I don't know when my life stopped being fun?  Somewhere in the midst of children, marriage, illness, divorce, debt, and responsibilities I have lost the ability to feel joy.  In fact, I am not sure I even know what the word means anymore.  I was sharing with a high school friend how frustrated I was with myself. He said something that made me laugh until I cried..."Stella got her groove back, so Jamie needs to get her joy back!"  At that moment, I realized that the choice was mine.  No matter our circumstances, we can indeed find joy.


I have faith.  I know God.  He loves me.  I pray.  I read.  I study.  But, do I rejoice?  Do I laugh?  Do I thank God for all of my blessings?  How can I live beyond the details of reality to find my joy? I am certain that joy cannot be found in people, places, or things.  However, when I allow God to guide and direct my path I am blessed by who and what he uses to bring real meaning to my life.  I have set forth a challenge to myself...dwell in those places that make me smile...be surrounded by individuals that bring light to my soul.  Today...jumping on the trampoline with my boys. 



 

Tuesday, April 9, 2013

I'm Back!!!


The sun is shining, birds are chirping, and I am smiling.  I have missed writing so much over the past few months.  I visited a new church this weekend and the pastor said, "if you are really good at excuses you are probably not good at anything else."  I am REALLY good at making excuses. 

One of my dreams has been publishing a book.  I have allowed fear and doubt to keep me from at the very least getting "my story" on paper.  I thought it would be appropriate that my first post for 2013 should be an excerpt from my untitled never to be finished book.  Tell me what you think...it starts off sad, but I know there will be a happy ending.

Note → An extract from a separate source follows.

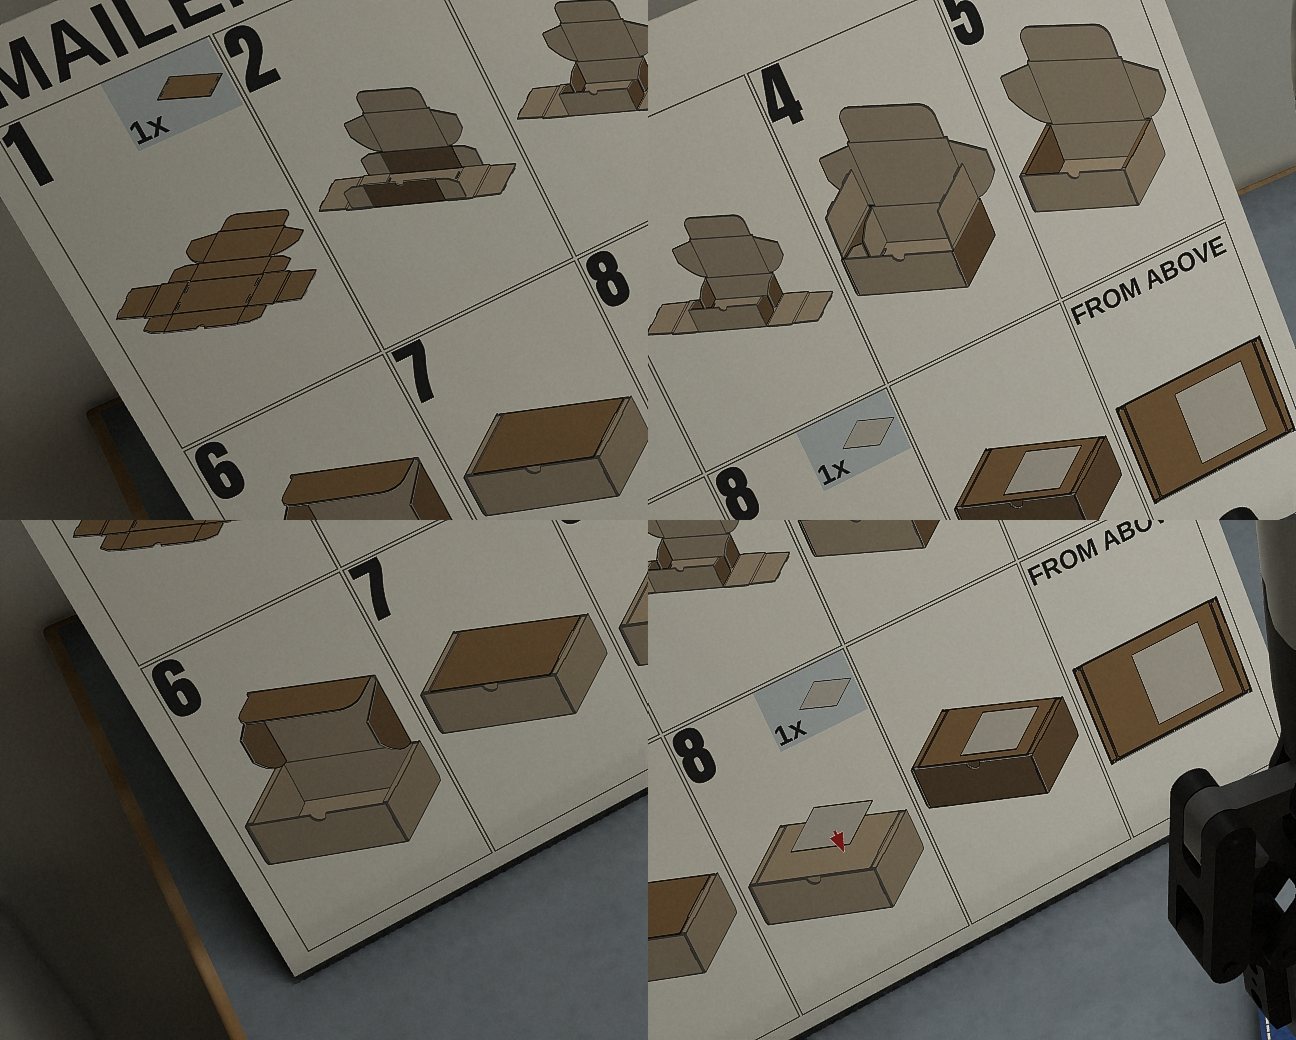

Whether you turn to the right or to the left your ears will hear a voice behind you saying, “This is the way, walk in it.”     Isaiah 30:21

****

I am worn out and tired having been handled far too roughly by this world.  I resemble one of those dirty and torn dollar bills that a clerk slyly passes to you during a transaction.  Sure the money is still useful and has value, but you hide it in the bottom of your wallet ashamed of its ugliness. Who is to blame for my condition?  I have wasted years grieving over painful situations and people I believe failed me.  I am tortured day and night by the fact that this is not how it was supposed to be. Just like that tattered dollar, perhaps I would be more comfortable tucked away and hidden.  The darkness of the pit calls out to me and so I take the slightest movement over the edge.  As I close my eyes and breathe deeply, I hear sweet voices calling out to me.  Should I trust their words of comfort and love, or disappear into oblivion?  Far in the distance, I recognize the familiar steps along the dark roads that I have traveled.  Fearing I would not survive, I have moved through all of my days with a frantic rush anticipating my breakthrough just around the bend.  Now as I stand at the end, I discover that I missed the lessons that were hidden in each experience.  Can I go back and reconnect the dots of my fragmented journey and have it all make sense?   Do I release the past and move forward hoping that I am stronger and wiser simply because I have survived? This is my final goodbye to what might have been as I claim what IS.  The person that I created has been stripped bare of everything. And yet, I have been given a precious gift…a second chance for it all to be different.  This is the beginning of me.